If we add the interaction term to df1 manually like this:
> (df1 <- within(df1,
+ te1pa1 <- te1*pa1))
t1 s1 te1 pa1 te1pa1
1 1 0 0 0 0
2 2 1 0 0 0
3 3 0 0 1 0
4 4 1 1 0 0
5 5 0 1 0 0
6 6 1 1 0 0
Then check it with
> (xtabs( ~ s1+te1pa1, data=df1))
te1pa1
s1 0
0 3
1 3
We can see that it's a useless classifier, i.e. it does not help predict status s1.
When combining all 3 terms, the fitter does manage to produce a numerical value for te1 and pe1 even though pe1 is a perfect predictor as above. However a look at the values for the coefficients and their errors shows them to be implausible.
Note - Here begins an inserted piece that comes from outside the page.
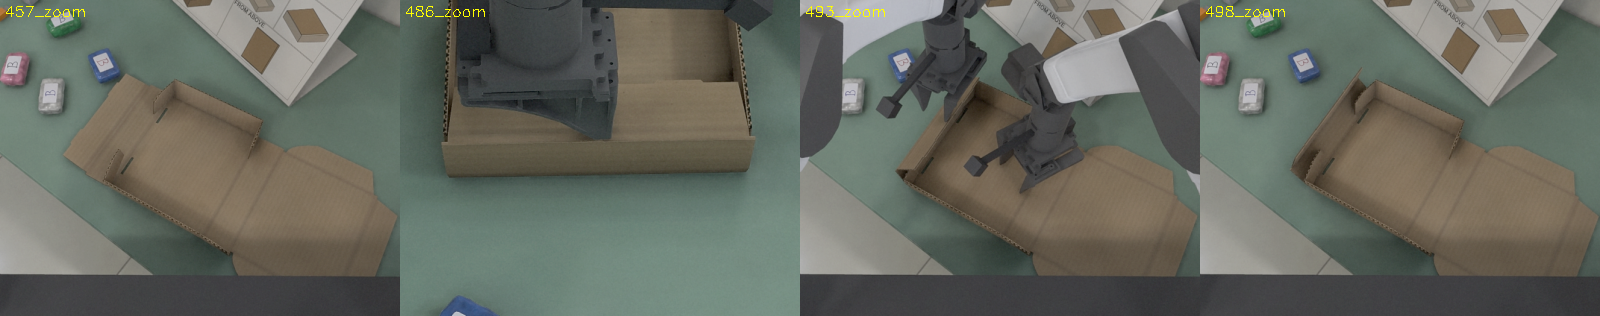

Edit #JMarcelino: If you look at the warning message from the first coxph model in the example, you'll see the warning message:
2: In coxph(Surv(t1, s1) ~ te1 * pa1, data = df1) :
X matrix deemed to be singular; variable 3
Which is likely the same error you're getting and is due to this problem of classification. Also, your third cross table xtabs(~ tecnologia+pais, data=dados) is not as important as the table of status by interaction term. You could add the interaction term manually first as in the example above then check the cross table. Or you could say:
> with(df1,
table(s1, pa1te1=pa1*te1))
pa1te1
s1 0
0 3
1 3
That said, I notice one of the cells in your third table has a zero (conv, PT) meaning you have no observations with this combination of predictors. This is going to cause problems when trying to fit.
In general, the outcome should be have some values for all levels of the predictors and the predictors should not classify the outcome as exactly all or nothing or 50/50.
Edit 2 #user75782131 Yes, generally speaking xtabs or a similar cross-table should be performed in models where the outcome and predictors are discrete i.e. have a limited no. of levels. If 'perfect classification' is present then a predictive model / regression may not be appropriate. This is true for example for logistic regression (outcome is binary) as well as Cox's model.